Africa

Hundreds join end-of-year community work in Rwanda

Effort dedicated to disaster preparedness

James Tasamba   | 29.12.2019
Hundreds join end-of-year community work in Rwanda

KIGALI, Rwanda 

Hundreds of Rwandans took part Saturday in the last nationwide monthly community work of the year. 

Residents braved cold weather and gathered at 8 a.m. local time with spades and hoes for community work commonly called Umuganda.

The gatherings had its lowest turnout in several months, with many in Christmas and New Year celebratory mood.

They dug trenches and cleared water drainages to mitigate effects of natural disasters after heavy rains in December killed a number of people.

Rwanda institutionalized Umuganda in 2009 and it is backed by Rwandan law that states every person, including non-citizens between 18 and 65 years old are supposed to take part.

It takes place on the last Saturday of the month.

Failure to participate with tangible reason can incur a fine of Rwf5,000 or $5.40.

During Umuganda, businesses and offices remain closed from 8 a.m. to 11 a.m. to allow citizens to participate in the cleaning exercise which has earned the Rwandan capital of Kigali the title as the cleanest and green city in Africa.

Though the majority participate, some citizens, especially those in cities where it is harder to keep track, are excused because they are caring for children or ill. But others simply stay away until 11 a.m. when normal business and movements resume.

This community work Saturday was dedicated to environment conservation and disaster preparedness activities.

Water trenches were dug along feeder roads and on hilly slopes.

There was also construction of terraces to prevent soil erosion as well as construction of houses for persons evacuated from areas regarded as high risk zones around in Kigali and other areas.

Floods triggered by heavy rains last Wednesday killed at least 12 people and destroyed more than 100 homes.

The government recently evacuated 3,600 citizens from wetlands in Kigali and hilly high risk areas countryside. But the evacuations left many homeless.

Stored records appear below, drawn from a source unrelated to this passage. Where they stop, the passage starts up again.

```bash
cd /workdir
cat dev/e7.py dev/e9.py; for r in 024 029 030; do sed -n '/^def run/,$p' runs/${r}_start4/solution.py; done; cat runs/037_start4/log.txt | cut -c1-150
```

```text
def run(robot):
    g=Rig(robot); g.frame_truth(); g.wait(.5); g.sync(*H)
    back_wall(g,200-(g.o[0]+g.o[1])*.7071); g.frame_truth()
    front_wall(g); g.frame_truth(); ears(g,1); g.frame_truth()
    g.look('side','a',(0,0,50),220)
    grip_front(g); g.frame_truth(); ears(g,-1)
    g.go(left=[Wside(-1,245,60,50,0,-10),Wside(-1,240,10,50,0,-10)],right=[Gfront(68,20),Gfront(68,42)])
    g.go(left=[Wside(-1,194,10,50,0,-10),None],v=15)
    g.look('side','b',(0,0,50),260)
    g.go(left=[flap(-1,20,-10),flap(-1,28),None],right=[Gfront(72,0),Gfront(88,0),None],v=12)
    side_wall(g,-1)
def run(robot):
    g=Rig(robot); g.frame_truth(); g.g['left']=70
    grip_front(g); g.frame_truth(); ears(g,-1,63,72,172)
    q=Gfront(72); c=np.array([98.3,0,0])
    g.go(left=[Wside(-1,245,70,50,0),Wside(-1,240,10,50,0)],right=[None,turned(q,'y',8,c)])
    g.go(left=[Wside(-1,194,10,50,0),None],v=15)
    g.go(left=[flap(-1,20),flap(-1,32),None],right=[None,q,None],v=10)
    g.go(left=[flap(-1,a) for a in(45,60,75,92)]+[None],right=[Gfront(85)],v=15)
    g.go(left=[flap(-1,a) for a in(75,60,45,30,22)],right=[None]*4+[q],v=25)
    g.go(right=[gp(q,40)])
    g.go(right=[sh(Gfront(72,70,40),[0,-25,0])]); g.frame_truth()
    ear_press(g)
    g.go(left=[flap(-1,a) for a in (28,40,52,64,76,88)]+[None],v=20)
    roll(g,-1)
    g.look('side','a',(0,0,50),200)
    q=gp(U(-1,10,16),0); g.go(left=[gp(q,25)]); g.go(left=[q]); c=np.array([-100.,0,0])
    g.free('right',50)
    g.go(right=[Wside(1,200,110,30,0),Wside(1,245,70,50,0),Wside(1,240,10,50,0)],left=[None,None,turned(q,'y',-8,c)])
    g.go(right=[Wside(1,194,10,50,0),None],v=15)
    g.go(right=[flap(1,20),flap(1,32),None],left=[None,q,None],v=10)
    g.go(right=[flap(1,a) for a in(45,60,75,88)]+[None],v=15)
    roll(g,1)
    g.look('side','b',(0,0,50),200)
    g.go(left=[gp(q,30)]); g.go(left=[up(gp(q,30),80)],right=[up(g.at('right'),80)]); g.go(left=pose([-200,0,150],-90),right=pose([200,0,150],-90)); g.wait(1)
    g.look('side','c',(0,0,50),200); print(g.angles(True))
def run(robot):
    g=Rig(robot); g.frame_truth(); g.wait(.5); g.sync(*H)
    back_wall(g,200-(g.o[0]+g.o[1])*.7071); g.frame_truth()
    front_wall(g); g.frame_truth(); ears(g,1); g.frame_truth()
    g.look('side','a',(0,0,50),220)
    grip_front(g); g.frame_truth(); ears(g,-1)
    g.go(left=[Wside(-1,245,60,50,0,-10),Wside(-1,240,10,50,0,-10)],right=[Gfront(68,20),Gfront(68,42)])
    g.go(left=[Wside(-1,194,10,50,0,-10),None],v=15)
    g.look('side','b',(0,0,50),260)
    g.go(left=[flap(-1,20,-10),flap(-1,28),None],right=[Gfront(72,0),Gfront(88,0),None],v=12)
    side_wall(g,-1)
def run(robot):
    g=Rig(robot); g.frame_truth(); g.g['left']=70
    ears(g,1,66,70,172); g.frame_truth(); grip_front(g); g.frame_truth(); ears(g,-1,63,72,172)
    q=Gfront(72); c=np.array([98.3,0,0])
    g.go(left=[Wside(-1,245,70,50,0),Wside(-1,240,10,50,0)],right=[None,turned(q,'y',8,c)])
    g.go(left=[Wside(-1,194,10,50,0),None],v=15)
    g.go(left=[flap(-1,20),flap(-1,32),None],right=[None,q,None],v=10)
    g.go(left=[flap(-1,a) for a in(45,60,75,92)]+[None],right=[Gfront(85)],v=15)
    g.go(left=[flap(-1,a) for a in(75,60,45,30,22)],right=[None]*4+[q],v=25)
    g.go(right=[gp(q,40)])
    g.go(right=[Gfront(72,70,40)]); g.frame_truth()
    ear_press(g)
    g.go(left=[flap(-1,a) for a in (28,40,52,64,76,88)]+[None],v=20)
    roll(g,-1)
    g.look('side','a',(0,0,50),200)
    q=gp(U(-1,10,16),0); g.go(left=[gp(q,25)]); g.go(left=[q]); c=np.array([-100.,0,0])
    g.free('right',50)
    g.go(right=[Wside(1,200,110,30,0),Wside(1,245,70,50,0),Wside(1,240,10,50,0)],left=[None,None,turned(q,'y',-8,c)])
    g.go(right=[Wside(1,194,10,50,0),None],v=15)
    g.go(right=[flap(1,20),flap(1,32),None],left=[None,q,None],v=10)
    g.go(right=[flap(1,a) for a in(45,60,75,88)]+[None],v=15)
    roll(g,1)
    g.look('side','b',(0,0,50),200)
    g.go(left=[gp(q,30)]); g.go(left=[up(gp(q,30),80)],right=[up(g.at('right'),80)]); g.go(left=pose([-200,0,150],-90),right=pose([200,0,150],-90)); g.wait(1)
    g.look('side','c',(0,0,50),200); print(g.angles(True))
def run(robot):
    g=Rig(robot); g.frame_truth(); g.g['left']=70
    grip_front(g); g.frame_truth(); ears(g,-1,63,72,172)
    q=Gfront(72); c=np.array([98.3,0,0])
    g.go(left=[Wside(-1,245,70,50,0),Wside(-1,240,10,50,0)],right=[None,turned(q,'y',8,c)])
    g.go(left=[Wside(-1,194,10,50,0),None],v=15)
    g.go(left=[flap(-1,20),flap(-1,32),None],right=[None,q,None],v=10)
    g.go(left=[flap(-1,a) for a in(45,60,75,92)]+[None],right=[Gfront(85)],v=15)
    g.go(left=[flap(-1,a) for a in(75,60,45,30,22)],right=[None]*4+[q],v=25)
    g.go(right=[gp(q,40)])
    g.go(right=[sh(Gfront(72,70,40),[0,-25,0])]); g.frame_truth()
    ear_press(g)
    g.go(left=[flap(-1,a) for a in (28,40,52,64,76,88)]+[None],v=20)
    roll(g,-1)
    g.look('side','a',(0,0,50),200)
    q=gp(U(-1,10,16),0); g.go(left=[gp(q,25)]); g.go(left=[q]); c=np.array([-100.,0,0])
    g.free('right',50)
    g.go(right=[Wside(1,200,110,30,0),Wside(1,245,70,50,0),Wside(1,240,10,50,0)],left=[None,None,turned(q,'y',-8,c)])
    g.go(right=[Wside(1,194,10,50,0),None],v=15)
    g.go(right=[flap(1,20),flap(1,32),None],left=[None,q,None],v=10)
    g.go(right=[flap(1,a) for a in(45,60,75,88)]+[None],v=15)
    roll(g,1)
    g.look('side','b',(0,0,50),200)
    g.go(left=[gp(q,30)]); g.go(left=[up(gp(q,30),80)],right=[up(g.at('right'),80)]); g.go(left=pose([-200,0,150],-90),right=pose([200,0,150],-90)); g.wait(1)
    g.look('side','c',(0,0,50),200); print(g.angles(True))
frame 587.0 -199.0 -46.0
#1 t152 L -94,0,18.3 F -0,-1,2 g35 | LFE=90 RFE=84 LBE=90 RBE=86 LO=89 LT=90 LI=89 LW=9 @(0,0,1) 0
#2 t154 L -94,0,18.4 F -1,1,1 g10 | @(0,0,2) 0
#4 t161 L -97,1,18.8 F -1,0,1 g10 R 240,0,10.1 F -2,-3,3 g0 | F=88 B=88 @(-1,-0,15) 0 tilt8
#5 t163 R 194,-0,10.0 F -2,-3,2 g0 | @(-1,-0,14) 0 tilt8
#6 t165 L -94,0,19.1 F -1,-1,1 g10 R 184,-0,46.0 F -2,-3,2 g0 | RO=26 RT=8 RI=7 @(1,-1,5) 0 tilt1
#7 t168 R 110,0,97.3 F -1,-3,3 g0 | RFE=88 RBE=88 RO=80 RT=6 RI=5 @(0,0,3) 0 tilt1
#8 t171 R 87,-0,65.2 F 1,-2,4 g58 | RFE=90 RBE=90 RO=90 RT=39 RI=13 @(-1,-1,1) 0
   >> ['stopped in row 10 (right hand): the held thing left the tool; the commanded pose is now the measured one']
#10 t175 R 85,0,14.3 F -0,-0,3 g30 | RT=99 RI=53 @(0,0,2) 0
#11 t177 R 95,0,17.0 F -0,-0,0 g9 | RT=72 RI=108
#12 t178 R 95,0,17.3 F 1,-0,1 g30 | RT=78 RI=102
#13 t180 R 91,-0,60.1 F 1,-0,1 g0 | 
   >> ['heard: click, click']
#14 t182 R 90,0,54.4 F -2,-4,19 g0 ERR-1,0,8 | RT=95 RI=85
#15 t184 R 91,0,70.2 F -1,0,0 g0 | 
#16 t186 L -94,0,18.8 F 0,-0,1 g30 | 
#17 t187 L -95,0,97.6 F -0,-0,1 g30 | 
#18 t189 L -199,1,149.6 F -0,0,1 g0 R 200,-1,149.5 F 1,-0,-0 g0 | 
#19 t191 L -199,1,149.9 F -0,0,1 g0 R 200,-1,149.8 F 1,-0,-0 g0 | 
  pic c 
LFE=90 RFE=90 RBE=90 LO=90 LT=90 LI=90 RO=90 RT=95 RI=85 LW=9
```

The government gave evictees money to rent houses in designated settlements for three months but some decided to spend nights outside in apparent protest.

Some refused to move from their former homes that were demolished by law enforcement.

Heavy rains also washed away vehicles parked in garages in parts of Kigali.

Main access roads in Kigali, including Kimisagara-Nyabugogo, City Center-Kanogo-Kimihurura and others were blocked by floods.

The Minister of Local Government Anastase Shyaka said:

“This [Saturday] Umuganda focuses on addressing and preventing disasters in districts which were affected. Activities include construction of houses and toilets for the vulnerable, rehabilitating schools, roads and working on water trenches, bridges and filling potholes."

In Musanze and Gasabo districts, residents joined leaders on hilly slopes to construct terraces to prevent soil erosion.

In Nyagatare and Rwamagana districts, citizens focused on rehabilitating facilities destroyed by rains and constructed homes for the vulnerable and residents evacuated from high risk zones.

For citizens, community work does not only address the problem of natural disasters but also improve greenness and beauty of the community, especially after clearing bushy hills used as hiding ground for thugs and drug addicts.

“We used to have thugs hide in the bushes around hills in our area which made certain places impassable at night because of the risks of being mugged, robbed or even killed at times," 69-year-old Gerald Rutagarama, a resident of Rusororo, in Gasabo district told Anadolu Agency.

Rutagarama is one of the hundreds of residents who picked up hoes to clear one hectare on Rusororo hills where there are plans to plant more than 4,000 fruit trees to replace the bushes.

Jean Marie Vianney Uwihoreye, Gasabo area agronomist, said such special Umuganda focused on environmental protection on 10 hectares, have several values to the community.

"We will have solved the problem of soil erosion and landslides, creating an opportunity of growing fruits to improve feeding, but also add green beautification to the hills,” said Uwihoreye.

On each of the hectares local officials say they will plant mangoes and oranges trees which will be sold at cheaper prices to the community after harvesting.

“The proceeds will be used to support the vulnerable and poor communities in the sector, as part of a sustainable plan,” Uwihoreye added.

Umuganda, remains one of Rwanda’s tradition of community work and one of its homegrown solutions that continues to impact the lives of many Rwandans and significantly contribute to national development.

Official statistics show that voluntary activities save the country at least Rwf20 billion annually, through Umuganda.

However, last year the Senate recommended a review of the Umuganda policy especially on fines, recommending the policy focuses on encouraging citizen participation.